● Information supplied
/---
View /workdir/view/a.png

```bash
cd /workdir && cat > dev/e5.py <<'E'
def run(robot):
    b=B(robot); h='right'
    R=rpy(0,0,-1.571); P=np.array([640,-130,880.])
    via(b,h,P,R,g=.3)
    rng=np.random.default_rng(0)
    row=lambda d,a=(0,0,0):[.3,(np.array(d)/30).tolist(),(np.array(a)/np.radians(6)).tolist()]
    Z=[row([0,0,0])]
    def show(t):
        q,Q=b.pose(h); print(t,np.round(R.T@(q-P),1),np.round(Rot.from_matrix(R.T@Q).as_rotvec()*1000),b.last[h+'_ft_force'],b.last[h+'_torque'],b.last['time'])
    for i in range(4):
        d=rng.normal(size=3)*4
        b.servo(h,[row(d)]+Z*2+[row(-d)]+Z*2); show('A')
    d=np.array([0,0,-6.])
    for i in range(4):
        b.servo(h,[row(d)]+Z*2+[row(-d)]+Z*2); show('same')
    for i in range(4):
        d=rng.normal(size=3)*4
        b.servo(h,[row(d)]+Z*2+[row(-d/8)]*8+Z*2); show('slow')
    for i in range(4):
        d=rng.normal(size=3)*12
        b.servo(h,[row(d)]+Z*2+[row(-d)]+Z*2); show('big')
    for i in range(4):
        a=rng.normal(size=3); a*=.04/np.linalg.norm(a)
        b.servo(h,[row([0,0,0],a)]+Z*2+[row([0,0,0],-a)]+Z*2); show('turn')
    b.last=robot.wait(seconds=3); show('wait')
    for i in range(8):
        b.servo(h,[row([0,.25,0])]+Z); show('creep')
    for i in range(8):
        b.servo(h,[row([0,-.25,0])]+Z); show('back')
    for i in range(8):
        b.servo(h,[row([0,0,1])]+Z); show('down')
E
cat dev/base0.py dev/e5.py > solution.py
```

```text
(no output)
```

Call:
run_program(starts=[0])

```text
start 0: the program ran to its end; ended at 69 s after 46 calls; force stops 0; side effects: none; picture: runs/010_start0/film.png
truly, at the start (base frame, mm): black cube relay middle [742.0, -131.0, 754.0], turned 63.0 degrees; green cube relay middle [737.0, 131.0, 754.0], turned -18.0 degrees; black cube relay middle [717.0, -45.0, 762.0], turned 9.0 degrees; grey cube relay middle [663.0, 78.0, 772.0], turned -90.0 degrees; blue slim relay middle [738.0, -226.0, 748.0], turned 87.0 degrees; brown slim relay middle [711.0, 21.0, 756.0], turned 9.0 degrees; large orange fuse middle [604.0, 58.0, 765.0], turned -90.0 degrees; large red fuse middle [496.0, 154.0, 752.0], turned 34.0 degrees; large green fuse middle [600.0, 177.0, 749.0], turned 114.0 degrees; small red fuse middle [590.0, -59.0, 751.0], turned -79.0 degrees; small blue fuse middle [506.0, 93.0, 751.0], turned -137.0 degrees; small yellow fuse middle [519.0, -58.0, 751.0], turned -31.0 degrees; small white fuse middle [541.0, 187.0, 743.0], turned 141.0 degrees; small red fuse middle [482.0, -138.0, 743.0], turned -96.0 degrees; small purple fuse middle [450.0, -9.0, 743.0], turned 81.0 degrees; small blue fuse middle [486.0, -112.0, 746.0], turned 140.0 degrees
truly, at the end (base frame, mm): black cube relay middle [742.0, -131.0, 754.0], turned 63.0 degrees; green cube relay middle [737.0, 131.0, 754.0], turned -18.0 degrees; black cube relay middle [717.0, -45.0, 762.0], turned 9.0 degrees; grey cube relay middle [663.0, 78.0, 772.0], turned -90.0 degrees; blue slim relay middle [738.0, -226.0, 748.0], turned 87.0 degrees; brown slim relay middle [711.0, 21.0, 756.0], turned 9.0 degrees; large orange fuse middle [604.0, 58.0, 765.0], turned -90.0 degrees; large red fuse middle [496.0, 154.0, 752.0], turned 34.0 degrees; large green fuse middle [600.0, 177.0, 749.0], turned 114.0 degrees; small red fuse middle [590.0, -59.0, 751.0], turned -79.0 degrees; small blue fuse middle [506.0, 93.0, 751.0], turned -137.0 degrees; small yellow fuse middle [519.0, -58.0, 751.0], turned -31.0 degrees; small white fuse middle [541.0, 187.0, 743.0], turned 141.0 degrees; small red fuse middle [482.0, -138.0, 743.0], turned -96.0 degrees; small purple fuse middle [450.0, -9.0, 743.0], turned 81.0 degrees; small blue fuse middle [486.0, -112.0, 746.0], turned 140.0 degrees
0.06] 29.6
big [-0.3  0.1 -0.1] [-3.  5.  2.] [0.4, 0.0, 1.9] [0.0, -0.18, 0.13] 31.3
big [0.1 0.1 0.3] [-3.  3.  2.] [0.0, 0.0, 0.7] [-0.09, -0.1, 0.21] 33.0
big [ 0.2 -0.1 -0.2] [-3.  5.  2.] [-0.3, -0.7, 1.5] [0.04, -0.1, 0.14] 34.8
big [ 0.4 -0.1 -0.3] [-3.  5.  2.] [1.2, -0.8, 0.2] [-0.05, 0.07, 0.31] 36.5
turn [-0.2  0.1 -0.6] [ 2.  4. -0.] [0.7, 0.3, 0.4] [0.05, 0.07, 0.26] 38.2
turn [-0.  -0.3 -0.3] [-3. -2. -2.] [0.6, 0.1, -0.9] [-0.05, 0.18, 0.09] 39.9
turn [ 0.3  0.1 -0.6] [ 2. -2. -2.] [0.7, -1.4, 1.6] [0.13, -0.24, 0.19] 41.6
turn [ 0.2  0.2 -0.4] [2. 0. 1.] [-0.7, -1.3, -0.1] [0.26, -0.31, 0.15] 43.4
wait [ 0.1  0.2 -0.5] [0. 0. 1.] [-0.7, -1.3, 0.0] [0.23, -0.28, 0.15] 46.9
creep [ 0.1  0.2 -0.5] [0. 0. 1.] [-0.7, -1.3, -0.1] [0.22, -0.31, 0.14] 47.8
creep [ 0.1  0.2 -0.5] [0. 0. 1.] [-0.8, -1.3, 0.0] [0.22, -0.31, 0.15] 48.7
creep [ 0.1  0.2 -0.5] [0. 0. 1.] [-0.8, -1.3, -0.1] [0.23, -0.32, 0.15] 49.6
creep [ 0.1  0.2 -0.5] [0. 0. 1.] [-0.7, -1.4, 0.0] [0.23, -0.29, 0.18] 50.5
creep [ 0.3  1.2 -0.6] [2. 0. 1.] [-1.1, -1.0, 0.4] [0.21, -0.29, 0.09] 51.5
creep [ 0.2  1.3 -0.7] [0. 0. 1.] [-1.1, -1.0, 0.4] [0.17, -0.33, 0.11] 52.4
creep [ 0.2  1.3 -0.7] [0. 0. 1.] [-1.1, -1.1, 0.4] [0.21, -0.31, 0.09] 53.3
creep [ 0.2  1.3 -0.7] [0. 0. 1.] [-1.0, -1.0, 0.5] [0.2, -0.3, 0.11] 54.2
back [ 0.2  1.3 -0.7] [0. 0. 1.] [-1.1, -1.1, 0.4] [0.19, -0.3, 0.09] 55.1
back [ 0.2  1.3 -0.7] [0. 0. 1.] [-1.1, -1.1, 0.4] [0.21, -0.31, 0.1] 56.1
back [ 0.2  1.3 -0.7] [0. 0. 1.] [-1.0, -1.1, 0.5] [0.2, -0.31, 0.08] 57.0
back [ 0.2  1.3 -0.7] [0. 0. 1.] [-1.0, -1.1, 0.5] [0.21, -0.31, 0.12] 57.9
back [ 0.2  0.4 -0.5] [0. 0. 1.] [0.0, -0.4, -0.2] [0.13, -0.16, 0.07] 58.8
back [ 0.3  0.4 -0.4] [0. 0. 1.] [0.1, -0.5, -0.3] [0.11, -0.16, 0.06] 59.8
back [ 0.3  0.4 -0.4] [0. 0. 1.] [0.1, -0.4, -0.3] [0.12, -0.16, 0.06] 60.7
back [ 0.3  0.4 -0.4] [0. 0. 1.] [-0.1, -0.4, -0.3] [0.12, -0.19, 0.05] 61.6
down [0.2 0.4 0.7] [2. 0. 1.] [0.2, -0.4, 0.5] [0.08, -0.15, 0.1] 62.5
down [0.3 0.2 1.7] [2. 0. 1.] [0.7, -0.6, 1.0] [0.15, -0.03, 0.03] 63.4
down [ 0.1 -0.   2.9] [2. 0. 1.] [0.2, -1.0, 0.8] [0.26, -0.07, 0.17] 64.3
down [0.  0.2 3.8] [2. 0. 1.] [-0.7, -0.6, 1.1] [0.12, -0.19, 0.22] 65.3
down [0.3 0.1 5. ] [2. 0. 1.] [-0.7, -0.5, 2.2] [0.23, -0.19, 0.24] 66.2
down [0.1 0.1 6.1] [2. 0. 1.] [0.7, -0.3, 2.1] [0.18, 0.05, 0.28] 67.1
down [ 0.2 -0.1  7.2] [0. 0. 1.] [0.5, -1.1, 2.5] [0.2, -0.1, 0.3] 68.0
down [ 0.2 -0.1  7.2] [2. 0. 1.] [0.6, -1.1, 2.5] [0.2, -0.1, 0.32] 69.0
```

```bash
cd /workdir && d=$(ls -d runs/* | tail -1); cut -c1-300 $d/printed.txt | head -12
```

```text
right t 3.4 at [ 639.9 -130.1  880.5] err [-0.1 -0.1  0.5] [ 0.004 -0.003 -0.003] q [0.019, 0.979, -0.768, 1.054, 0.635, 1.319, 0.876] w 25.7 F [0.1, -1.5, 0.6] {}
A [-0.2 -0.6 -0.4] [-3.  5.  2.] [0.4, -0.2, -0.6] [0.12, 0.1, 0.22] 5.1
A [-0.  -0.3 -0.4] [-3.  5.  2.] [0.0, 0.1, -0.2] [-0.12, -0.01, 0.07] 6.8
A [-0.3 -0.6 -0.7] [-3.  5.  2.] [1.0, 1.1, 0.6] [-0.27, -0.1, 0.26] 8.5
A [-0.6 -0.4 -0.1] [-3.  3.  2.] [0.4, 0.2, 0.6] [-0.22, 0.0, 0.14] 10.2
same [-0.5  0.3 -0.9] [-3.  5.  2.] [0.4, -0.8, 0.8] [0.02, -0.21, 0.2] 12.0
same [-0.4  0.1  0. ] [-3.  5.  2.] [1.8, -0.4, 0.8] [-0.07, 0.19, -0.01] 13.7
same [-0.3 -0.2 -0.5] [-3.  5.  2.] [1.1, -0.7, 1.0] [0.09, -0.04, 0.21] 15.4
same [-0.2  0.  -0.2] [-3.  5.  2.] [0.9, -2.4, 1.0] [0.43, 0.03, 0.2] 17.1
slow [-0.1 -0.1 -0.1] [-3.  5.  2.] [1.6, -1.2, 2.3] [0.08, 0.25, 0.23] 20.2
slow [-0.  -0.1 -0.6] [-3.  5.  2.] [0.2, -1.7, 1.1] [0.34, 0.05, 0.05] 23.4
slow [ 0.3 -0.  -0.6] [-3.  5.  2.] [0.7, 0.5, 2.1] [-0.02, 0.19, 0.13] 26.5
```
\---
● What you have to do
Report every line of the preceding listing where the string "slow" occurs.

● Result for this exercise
        b.servo(h,[row(d)]+Z*2+[row(-d/8)]*8+Z*2); show('slow')
slow [-0.1 -0.1 -0.1] [-3.  5.  2.] [1.6, -1.2, 2.3] [0.08, 0.25, 0.23] 20.2
slow [-0.  -0.1 -0.6] [-3.  5.  2.] [0.2, -1.7, 1.1] [0.34, 0.05, 0.05] 23.4
slow [ 0.3 -0.  -0.6] [-3.  5.  2.] [0.7, 0.5, 2.1] [-0.02, 0.19, 0.13] 26.5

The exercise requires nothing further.